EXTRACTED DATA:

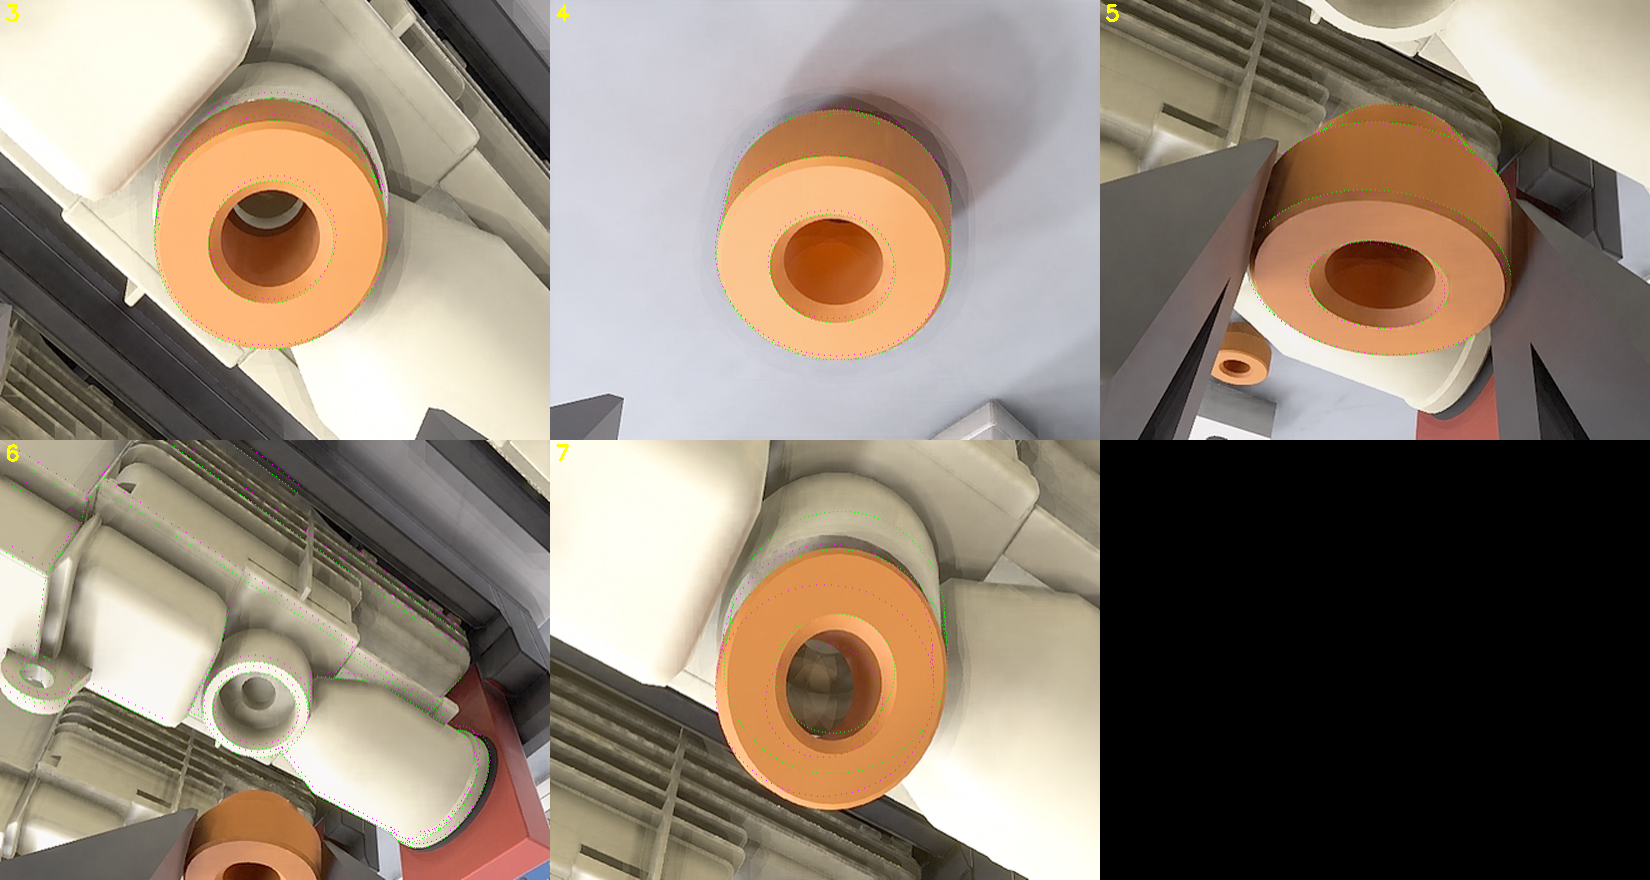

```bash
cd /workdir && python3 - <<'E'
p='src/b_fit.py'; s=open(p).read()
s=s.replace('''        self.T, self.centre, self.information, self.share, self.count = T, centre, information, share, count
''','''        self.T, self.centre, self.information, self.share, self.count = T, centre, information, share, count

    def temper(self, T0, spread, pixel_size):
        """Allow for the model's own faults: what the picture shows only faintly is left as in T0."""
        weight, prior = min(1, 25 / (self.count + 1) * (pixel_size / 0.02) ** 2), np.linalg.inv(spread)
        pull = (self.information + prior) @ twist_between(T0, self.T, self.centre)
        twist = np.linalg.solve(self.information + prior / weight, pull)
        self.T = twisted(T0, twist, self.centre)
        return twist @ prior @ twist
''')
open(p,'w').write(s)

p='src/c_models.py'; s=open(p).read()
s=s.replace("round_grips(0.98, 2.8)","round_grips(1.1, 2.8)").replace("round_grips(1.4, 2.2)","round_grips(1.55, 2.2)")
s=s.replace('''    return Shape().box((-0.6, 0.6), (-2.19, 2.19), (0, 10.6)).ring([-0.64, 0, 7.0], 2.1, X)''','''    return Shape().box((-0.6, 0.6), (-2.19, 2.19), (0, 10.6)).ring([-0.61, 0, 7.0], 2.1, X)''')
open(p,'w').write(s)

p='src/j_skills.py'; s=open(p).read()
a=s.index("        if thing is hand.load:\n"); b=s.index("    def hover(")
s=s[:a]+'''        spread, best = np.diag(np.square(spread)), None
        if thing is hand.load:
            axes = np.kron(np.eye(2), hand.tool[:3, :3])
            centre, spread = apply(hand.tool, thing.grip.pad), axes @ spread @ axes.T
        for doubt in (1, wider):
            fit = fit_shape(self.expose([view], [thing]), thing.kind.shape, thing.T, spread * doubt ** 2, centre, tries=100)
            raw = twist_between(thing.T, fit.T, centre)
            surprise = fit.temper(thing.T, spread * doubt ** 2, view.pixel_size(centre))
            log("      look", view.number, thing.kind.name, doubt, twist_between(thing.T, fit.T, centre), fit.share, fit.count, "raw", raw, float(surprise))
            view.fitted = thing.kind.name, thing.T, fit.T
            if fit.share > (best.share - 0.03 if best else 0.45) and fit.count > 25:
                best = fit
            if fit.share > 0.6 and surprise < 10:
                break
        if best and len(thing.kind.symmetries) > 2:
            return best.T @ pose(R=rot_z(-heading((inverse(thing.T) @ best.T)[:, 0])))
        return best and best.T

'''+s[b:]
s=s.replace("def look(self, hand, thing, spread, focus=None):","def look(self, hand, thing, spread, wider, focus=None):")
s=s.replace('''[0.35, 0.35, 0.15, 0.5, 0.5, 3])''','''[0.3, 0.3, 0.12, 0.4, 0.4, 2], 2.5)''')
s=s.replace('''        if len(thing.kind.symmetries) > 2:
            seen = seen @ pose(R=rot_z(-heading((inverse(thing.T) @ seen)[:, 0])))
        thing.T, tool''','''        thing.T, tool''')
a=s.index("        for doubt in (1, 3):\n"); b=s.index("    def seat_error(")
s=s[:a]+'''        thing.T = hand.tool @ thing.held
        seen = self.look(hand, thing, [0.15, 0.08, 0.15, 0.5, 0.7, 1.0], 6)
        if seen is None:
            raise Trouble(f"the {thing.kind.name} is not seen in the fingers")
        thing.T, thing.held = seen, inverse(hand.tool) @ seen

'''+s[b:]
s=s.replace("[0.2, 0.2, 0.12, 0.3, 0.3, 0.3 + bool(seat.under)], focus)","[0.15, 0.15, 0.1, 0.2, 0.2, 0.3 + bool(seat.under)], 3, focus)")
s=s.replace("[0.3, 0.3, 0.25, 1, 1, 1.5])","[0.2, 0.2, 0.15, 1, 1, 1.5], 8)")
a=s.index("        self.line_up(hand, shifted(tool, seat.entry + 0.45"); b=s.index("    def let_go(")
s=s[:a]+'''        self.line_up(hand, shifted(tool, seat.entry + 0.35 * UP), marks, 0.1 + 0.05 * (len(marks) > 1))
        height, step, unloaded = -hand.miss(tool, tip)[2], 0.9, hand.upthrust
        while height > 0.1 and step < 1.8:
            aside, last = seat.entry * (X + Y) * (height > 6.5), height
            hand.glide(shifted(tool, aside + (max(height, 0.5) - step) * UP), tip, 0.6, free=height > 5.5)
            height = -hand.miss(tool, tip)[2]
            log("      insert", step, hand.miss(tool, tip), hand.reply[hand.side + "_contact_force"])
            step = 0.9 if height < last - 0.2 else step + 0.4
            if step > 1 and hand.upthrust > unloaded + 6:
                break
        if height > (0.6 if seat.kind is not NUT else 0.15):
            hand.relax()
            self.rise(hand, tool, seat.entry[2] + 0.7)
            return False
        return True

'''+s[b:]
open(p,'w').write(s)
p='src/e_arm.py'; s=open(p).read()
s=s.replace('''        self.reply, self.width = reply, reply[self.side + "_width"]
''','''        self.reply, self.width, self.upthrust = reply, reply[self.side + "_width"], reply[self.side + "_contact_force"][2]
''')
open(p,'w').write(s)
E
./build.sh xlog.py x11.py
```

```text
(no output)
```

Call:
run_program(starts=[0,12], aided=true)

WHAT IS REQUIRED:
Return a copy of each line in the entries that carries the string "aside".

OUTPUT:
            aside, last = seat.entry * (X + Y) * (height > 6.5), height
            hand.glide(shifted(tool, aside + (max(height, 0.5) - step) * UP), tip, 0.6, free=height > 5.5)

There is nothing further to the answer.